Eventually Jenny stopped invading the Pins’ apartment through Muni’s window. How many times could she be expected to endure the same rude reception? His absorption in his febrile occupation had become a completely hermetic activity; it was an exercise made further exasperating by the ambivalent face he showed her whenever she managed to get his attention, though on her final few visits she’d failed to arouse even that tepid response. Muni had barely bothered to look up from his hen-scratching. Unshaven, unlaundered, and increasingly thin, he looked much as he had on the day he’d arrived on North Main Street from overseas. Back when he was a sleepwalker and she a ropewalker — avocations that who would have thought so compatible? Now he was a delirious insomniac like so many of their neighbors, some of whom repeated after Rabbi ben Yahya that “sleep is the unripe fruit of death.” The Shpinker rebbe’s bromides were frequently on their lips of late.

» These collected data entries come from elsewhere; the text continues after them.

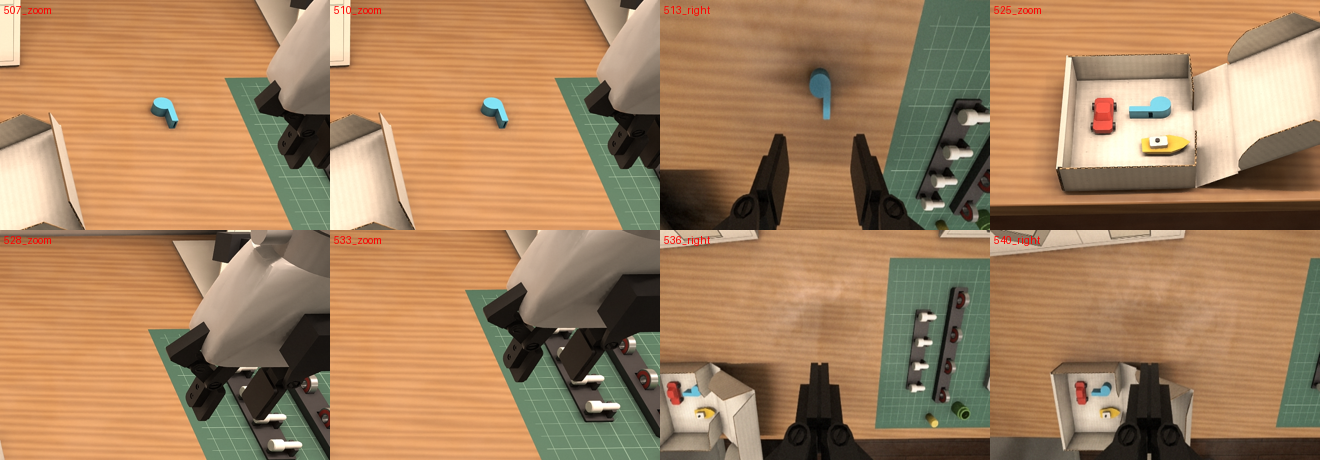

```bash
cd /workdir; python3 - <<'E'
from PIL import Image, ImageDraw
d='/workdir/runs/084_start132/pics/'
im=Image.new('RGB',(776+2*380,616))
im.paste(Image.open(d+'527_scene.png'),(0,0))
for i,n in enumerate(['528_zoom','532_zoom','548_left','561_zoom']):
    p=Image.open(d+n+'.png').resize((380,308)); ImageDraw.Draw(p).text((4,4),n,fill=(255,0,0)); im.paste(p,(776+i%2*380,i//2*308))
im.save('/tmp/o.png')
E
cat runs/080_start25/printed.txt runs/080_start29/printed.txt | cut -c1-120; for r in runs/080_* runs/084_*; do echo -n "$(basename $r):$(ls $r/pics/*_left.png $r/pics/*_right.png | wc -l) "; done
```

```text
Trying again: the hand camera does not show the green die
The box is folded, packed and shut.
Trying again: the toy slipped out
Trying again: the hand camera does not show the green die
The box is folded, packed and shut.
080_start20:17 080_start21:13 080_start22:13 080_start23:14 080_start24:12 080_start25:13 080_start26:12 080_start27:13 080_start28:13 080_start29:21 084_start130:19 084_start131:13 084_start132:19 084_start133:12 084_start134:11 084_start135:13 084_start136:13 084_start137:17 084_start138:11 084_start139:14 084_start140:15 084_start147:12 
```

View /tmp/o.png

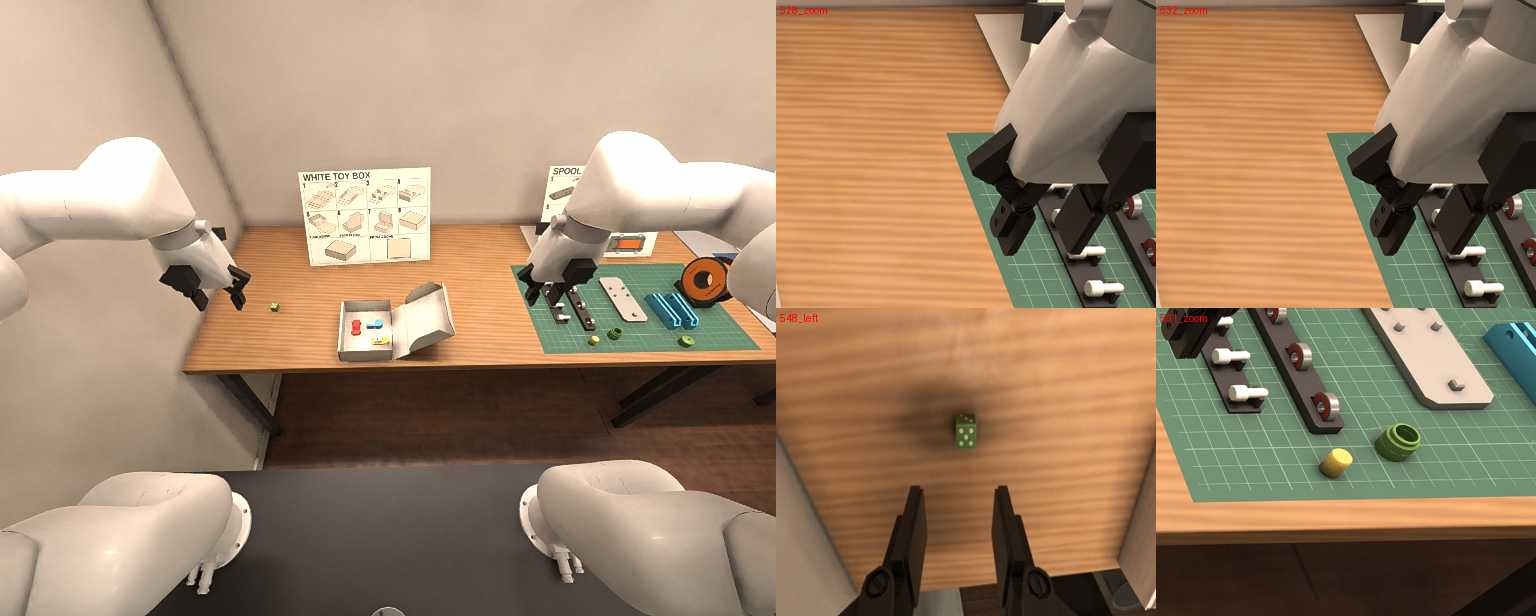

Jenny wondered if Muni ever left his smelly cell anymore, strewn now with his uncle’s books — whose formal devices he appropriated as needed — and the drift of pages scored with his fitful scrawl. For books Jenny had little use, and as for the writing itself, who did Muni Pinsker think he was? Were the angels dictating to him a new testament that the work should preclude all other concerns? It wasn’t lost on her how the very environment that inspired his labor had also made him a shut-in — was he even aware of the irony? But her anger was mixed (she couldn’t help it) with anxious concern. She worried about his well-being and even reserved some small part of her nature in which to admire his obsessive industry: how it displaced all else in his purview, including his regard for her. It was a passion that duplicated the charged atmosphere of the Pinch itself, which spilled beyond the boundaries of any given day to overflow the rest of existence.

“It’s this stupid street that’s drove you nuts,” Jenny concluded on her last pass through his room, never asking why she herself remained proof against the neighborhood’s questionable influence. And still receiving no response from her sometime hartseniu, her lover, she gave way to a livid “You’re not a person anymore!”